Debunking myths: Trend Micro Malaysia

AvantiKumar

Goh Chee Hoh, Managing Director for Malaysia, Singapore and Indonesia, Trend Micro 

Photo - Goh Chee Hoh, Managing Director for Trend Micro Malaysia, Singapore and Indonesia.

 

Cybercriminals are adopting a more strategic approach and driving up the number and severity of breaches worldwide, according to security solutions company Trend Micro Malaysia.

Goh Chee Hoh, managing director for Trend Micro Malaysia, Singapore and Indonesia, said the past 10 years have given us some of the United States' history's most high-profile data breaches.
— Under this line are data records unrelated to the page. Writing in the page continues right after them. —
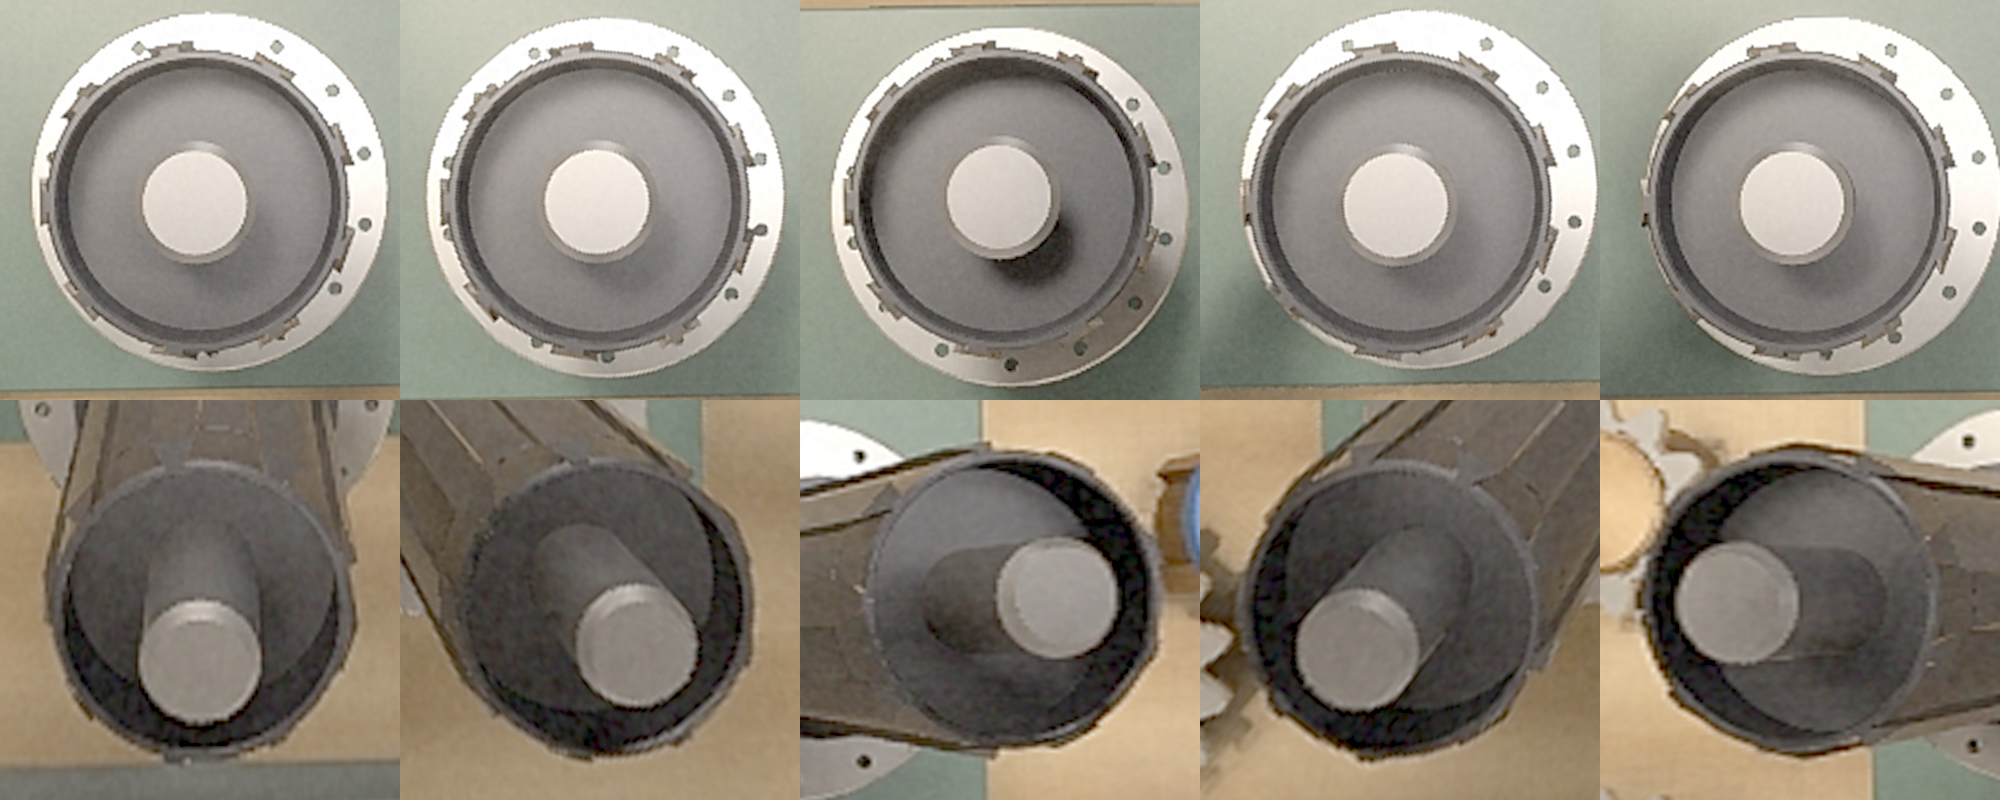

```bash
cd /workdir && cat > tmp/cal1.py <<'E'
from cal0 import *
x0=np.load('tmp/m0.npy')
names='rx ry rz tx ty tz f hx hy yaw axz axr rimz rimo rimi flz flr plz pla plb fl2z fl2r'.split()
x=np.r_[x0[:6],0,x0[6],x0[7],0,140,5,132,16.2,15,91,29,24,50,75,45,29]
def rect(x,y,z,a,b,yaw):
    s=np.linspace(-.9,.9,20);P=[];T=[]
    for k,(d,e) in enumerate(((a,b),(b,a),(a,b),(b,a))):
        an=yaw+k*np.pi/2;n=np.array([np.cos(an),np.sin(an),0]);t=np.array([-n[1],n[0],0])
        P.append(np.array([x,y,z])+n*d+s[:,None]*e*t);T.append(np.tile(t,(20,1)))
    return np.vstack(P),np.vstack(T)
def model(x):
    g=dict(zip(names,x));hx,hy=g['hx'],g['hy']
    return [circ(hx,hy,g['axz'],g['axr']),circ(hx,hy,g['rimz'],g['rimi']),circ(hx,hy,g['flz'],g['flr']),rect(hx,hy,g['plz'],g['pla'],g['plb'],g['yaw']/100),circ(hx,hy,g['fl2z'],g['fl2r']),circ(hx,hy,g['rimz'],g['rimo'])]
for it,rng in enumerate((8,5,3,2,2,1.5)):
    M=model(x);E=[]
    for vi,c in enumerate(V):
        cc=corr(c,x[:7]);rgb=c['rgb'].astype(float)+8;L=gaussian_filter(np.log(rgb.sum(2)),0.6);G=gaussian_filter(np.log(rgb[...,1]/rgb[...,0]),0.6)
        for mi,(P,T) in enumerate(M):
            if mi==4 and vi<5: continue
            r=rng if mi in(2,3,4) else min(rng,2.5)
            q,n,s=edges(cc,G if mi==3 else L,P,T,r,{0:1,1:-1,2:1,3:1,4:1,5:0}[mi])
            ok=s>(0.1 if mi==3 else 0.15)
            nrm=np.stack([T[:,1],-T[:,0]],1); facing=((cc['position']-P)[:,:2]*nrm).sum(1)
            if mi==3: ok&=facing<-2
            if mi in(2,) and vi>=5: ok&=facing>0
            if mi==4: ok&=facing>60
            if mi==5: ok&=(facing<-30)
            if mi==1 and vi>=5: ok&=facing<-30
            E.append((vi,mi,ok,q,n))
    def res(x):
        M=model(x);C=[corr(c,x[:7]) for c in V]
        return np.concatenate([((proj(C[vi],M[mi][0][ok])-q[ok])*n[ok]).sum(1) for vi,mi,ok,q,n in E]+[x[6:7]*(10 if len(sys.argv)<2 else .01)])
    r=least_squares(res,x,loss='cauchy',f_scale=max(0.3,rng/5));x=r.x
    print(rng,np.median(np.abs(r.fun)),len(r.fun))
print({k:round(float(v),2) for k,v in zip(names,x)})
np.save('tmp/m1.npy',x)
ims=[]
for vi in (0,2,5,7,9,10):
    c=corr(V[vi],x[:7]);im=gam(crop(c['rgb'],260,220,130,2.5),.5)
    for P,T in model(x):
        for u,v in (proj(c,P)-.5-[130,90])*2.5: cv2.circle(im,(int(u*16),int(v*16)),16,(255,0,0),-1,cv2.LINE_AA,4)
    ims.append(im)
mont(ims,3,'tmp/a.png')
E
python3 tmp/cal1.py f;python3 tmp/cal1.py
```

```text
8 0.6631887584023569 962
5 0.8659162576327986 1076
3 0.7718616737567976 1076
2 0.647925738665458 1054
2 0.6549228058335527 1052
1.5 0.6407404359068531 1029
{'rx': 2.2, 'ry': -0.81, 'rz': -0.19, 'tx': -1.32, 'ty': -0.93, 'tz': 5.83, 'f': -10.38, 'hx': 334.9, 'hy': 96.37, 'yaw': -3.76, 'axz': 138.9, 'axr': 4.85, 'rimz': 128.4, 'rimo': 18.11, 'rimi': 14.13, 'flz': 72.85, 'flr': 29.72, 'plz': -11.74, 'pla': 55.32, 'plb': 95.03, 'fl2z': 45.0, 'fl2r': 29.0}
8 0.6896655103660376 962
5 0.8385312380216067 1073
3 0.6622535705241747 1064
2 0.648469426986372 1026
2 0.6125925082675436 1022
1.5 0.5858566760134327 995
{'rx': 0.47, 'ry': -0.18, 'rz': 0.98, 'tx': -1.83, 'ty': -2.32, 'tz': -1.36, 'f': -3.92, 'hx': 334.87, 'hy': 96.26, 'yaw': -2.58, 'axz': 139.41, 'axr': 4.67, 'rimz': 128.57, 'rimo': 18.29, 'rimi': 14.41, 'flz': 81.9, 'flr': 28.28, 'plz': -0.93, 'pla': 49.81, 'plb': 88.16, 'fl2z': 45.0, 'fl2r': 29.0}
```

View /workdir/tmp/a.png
"Cybercriminals are becoming more inventive in their attack methods of online extortion escalating beyond simple ransomware to hacktivists using data breaches to systematically destroy their targets, to ad-blocking software shaking up the advertising business and killing malvertising, often infiltrating and abusing existing technologies that are often overlooked," said Goh.

He said there was the AOL incident in 2005, where an insider leaked sensitive data. The Sony (2011) and Target (2014) incidents exposed millions of customer records. And this year alone, saw healthcare companies (Anthem), government agencies (OPM), and even online dating services (Ashley Madison) get hit with breaches of their own.

The magnitude of stolen information has been staggering, and the variety of which even more so, said Goh.

"Hackers are taking more strategic approaches, refining their approach and targeting more selective victims to improve their infection rates. It isn't just confined to the United States, Malaysia's threat landscape presents a growing statistic of businesses that has been affected by data breaches as well," he said.

Follow the data

Goh said that much of the attention surrounding these breaches has been focused on who's affected and how they can recover.

However, there was more to learn from studying what was stolen, he said. By following the data, investigators can better understand what attackers are looking for, how they use the data, how much it costs, and where it eventually ends up.

Numaan Huq of the Trend Micro Forward-Looking Threat Research team analysed a decade's worth of data breach information to gain insight into the odds at play when a company suffers a breach.

Huq's probability studies will allow companies to assess their current risk levels in order to come up with better strategies to defend their networks. They also help us prove if what we know about data breaches have merit or are just mere myths.

Myth #1: Hacking and malware are the leading causes of data breaches.
Although the news has been rife with stories of how certain malware or hacking groups were responsible for breaches, the truth is, most of them were actually caused by device loss. Overall, it accounts for 41 percent of all breaches compared to the 25 percent caused by hacking and malware.

 Myth #2: Attackers go for personally identifiable information (PII) to reap the most data.
This is both true and false. Although PII is the most popular stolen record type, it doesn't guarantee an attacker more access to his target information. It really depends on the situation and the attacker's goal. If the aim is to get educational or health records, having a person's PII will give the attacker a higher chance of accessing those bits of information. If attackers really want to gain access to the proverbial keys to the kingdom, they would go for credentials, more specifically, the credentials of a network administrator.